Table 2 Clinical Phenotype, MYH9 Mutations, and Nonmuscle Myosin Heavy Chain-A (NMMHCA) Localization Pattern in Patients with Autosomal Dominant Macrothrombocytopenia

Immunofluorescence Analysis of Leukocyte NMMHCA

The blood smears from all patients were used for the microscopic immunofluorescence analysis as described previously (Kunishima et al, 2001a). Briefly, peripheral blood samples were smeared on glass slides and air-dried. After being permeabilized with acetone for 1 minute at −20° C, the cells were hydrated and blocked with 10% normal swine serum for 10 minutes.
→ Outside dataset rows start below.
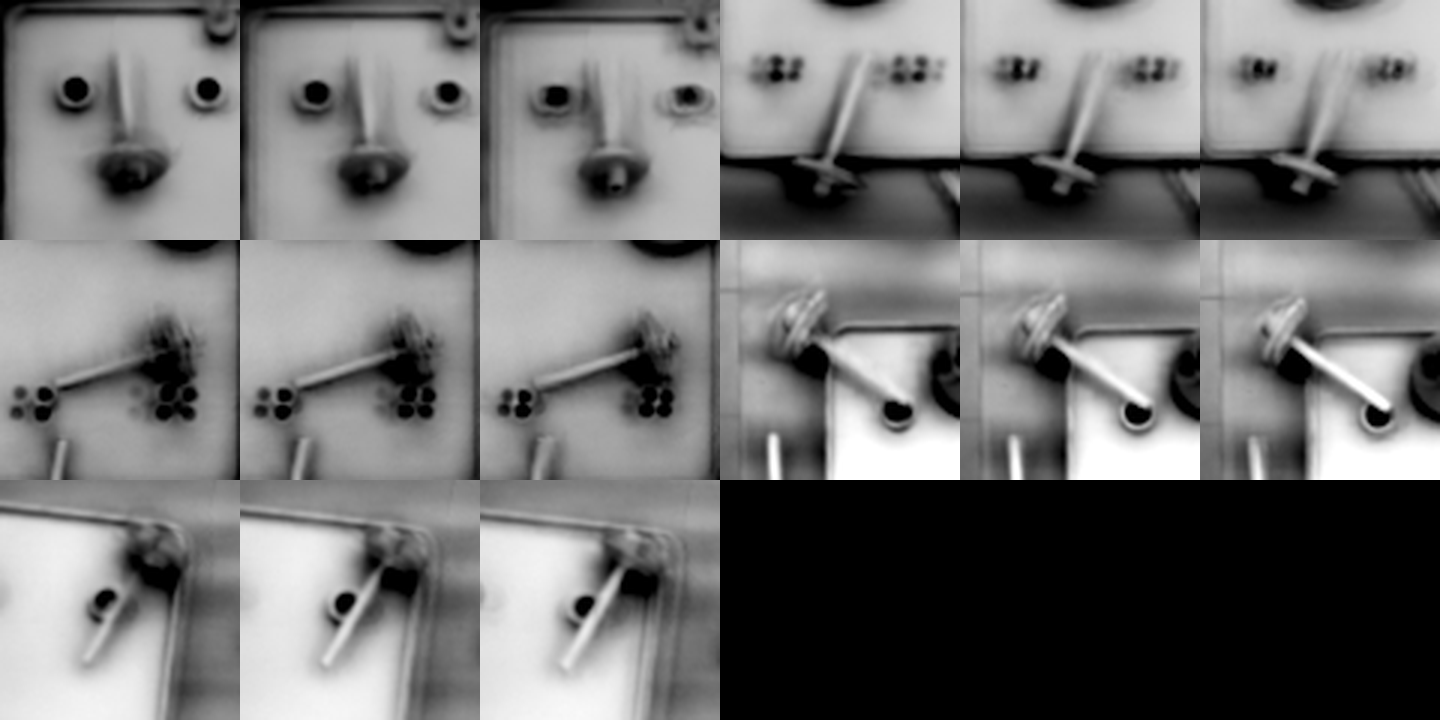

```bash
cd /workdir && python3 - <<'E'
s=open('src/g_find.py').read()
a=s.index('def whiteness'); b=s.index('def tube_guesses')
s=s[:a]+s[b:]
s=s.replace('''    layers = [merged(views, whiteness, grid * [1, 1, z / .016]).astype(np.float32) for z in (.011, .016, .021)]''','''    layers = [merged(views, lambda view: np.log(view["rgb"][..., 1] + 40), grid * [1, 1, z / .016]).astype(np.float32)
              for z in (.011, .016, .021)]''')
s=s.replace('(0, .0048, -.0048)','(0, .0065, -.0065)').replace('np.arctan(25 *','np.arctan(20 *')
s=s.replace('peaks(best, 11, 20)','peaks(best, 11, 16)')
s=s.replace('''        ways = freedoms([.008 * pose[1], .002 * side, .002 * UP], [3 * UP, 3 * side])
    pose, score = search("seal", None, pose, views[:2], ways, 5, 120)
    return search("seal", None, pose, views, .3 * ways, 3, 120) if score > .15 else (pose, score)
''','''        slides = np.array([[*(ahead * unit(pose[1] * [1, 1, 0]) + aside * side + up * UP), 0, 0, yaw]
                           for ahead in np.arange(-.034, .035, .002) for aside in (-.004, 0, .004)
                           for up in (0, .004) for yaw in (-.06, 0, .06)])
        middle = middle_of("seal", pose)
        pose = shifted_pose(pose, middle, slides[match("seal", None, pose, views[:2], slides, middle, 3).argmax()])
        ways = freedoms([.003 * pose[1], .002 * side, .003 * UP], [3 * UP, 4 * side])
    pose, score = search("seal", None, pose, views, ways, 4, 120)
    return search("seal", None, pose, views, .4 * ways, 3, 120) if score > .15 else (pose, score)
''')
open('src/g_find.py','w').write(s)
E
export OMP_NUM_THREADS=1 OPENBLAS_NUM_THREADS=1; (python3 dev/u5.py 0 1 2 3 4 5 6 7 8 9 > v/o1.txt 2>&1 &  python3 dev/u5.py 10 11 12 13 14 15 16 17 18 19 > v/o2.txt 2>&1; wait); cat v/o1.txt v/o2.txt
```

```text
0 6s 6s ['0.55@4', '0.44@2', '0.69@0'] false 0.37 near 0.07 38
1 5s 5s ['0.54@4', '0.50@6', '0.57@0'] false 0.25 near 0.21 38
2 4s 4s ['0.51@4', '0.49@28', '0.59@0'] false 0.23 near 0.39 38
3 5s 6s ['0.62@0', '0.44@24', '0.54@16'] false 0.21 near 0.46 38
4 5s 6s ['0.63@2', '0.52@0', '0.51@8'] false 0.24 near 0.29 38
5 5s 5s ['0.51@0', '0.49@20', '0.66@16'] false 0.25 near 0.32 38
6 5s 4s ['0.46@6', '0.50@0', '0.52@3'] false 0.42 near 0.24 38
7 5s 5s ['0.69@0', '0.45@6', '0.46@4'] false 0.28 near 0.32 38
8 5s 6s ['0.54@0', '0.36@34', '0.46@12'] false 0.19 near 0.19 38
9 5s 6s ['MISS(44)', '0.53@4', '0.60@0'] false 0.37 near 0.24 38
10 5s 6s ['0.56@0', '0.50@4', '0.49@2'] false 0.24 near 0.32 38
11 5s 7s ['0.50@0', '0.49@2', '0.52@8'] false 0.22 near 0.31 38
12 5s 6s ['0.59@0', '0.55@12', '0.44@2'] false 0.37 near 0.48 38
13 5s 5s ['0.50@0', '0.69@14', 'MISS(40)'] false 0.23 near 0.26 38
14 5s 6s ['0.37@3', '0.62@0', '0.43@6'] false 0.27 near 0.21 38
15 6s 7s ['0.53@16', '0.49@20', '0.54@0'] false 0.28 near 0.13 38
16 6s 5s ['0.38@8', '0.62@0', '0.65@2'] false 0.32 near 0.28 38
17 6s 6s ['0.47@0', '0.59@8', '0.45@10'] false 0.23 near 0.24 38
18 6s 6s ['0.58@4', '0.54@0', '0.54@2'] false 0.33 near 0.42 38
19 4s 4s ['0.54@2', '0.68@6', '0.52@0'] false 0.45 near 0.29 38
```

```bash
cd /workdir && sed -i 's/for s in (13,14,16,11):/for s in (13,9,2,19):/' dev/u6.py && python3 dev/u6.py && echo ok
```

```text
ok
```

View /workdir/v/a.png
Slides were incubated with antihuman platelet NMMHCA polyclonal antibody (BT561; Biomedical Technologies, Stoughton, Massachusetts) at 1:200 dilution and then reacted with rhodamine-labeled swine antirabbit IgG (DAKO, Glostrup, Denmark). The stained cells were examined under a fluorescence microscope (Eclipse E800; Nikon, Tokyo, Japan). In some experiments, rabbit polyclonal antibody raised against the C-terminal peptide sequences of human NMMHCA (GKADGAEAKPAE, 1950-1961aa; Berkeley Antibody Company, Richmond, California) was used. As negative controls, slides were incubated with normal rabbit serum instead of the primary antibody. In each staining experiment, normal control samples were simultaneously examined.

DNA Analysis of MYH9

Mutational analysis of MYH9 was performed as we described previously (Kunishima et al, 2001b). First, to screen for known MYH9 mutations, exons 1, 16, 25, 26, 30, 38, and 40 from genomic DNA from the patients were amplified by PCR. All amplified PCR fragments were subjected to restriction fragment length polymorphism analysis. If none of the reported mutations were detected, direct sequencing of the entire 40 coding exons and exon-intron boundaries of MYH9 were performed. All mutations were verified by reamplifying from genomic DNA and then repeating sequencing. The MYH9 cDNA sequence was numbered with the first ATG as +1, and amino acid residues are numbered from the ATG initiation codon (residue 1) (Saez et al, 1990; Toothaker et al, 1991).